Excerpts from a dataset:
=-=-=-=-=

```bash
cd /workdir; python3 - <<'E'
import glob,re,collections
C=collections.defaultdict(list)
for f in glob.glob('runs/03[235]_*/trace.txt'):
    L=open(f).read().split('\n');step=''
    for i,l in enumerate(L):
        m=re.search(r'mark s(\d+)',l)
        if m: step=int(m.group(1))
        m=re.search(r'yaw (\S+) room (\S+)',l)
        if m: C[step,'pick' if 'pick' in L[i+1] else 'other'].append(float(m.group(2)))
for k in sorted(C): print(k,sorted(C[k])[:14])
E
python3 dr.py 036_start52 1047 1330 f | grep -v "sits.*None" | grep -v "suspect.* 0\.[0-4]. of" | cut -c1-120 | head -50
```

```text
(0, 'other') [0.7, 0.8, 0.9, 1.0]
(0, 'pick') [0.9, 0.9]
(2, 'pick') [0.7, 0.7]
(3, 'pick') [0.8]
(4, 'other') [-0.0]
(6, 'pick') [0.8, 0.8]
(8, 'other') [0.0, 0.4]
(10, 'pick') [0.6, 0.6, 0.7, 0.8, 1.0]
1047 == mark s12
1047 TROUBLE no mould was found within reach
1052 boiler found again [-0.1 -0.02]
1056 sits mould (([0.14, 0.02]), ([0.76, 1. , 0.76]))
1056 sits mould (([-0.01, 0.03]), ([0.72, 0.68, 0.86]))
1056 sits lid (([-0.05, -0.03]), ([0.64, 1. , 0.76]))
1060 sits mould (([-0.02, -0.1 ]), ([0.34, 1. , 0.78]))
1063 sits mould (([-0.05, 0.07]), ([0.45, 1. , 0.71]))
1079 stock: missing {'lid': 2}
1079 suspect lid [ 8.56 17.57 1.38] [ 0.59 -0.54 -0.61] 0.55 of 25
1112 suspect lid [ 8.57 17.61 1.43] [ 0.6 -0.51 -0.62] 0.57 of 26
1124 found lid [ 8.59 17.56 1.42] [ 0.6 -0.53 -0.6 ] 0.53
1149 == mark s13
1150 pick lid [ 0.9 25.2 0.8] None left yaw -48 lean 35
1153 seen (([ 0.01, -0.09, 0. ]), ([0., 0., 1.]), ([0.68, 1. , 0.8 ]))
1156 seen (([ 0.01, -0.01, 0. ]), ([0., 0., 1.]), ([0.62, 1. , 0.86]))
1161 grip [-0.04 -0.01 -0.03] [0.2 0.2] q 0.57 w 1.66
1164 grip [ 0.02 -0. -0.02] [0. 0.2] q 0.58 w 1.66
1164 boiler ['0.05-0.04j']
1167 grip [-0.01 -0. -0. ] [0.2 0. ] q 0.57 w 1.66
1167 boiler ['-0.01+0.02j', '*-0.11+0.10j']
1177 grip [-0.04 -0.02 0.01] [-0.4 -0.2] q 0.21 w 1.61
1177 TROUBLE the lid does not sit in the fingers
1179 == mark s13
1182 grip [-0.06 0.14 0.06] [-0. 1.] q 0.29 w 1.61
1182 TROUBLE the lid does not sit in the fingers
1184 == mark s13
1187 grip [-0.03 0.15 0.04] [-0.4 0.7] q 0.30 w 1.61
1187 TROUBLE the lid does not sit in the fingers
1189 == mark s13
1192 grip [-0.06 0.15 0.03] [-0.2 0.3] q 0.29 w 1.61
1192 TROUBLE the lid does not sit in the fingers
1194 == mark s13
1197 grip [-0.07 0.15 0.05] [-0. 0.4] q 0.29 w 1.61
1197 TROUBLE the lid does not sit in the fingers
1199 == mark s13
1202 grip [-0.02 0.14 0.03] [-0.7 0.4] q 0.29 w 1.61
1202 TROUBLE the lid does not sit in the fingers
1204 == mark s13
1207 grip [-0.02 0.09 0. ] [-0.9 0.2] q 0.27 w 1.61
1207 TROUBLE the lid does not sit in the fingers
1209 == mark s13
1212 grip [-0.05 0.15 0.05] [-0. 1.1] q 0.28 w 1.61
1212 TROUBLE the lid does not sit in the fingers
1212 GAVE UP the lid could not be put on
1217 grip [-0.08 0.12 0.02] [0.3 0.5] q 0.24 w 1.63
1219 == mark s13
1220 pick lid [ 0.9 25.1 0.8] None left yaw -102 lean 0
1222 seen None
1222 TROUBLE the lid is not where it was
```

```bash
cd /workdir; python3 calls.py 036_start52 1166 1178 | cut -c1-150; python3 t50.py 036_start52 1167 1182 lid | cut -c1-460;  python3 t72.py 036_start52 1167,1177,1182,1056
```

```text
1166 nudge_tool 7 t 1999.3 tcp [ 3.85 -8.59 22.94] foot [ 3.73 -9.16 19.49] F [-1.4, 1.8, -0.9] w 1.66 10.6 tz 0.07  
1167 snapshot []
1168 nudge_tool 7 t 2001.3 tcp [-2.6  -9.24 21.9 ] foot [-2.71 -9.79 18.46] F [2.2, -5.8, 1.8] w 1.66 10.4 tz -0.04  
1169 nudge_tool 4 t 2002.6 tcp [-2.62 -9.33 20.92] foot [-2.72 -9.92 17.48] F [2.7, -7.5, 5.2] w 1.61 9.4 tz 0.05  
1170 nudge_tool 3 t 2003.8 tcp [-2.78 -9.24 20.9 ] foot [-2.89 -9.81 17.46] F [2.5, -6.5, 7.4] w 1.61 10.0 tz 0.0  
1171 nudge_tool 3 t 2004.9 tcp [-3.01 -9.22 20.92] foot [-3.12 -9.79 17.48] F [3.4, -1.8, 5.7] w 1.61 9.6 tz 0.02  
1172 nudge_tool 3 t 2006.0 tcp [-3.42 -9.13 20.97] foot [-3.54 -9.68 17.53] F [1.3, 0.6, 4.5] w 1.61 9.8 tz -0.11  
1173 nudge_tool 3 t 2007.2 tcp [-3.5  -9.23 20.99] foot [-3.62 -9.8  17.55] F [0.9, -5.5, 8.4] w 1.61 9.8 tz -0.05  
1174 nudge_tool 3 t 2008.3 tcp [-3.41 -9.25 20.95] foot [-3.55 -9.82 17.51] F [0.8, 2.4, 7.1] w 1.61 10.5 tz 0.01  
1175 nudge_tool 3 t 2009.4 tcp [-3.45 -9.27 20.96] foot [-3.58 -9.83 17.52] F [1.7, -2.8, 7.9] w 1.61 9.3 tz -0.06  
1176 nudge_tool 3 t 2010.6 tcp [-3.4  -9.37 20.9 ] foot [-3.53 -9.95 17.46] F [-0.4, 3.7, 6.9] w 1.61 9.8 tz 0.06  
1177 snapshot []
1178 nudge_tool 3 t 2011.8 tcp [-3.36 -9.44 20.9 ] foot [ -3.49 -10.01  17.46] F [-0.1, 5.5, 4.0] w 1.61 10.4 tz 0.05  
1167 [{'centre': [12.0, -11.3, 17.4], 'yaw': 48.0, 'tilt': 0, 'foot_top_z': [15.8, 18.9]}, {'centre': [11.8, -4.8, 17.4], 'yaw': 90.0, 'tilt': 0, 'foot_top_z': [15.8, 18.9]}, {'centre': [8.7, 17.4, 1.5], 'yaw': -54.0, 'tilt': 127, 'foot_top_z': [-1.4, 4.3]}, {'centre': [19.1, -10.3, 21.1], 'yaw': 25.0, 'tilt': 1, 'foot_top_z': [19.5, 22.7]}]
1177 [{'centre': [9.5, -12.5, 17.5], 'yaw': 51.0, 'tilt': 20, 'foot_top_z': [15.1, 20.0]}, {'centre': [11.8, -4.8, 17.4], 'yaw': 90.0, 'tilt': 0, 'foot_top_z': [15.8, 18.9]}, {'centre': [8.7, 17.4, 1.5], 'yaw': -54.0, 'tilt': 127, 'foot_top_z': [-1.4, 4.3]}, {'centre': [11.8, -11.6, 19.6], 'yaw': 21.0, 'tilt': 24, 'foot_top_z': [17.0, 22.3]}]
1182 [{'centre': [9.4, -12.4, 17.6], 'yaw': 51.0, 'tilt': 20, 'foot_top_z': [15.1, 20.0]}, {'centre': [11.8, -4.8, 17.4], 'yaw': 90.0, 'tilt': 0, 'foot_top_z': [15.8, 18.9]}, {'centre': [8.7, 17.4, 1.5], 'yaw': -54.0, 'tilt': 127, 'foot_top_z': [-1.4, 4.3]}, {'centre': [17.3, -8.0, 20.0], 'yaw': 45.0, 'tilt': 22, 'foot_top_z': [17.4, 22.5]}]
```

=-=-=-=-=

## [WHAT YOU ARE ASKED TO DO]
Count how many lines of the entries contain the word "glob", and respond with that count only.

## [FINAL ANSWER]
2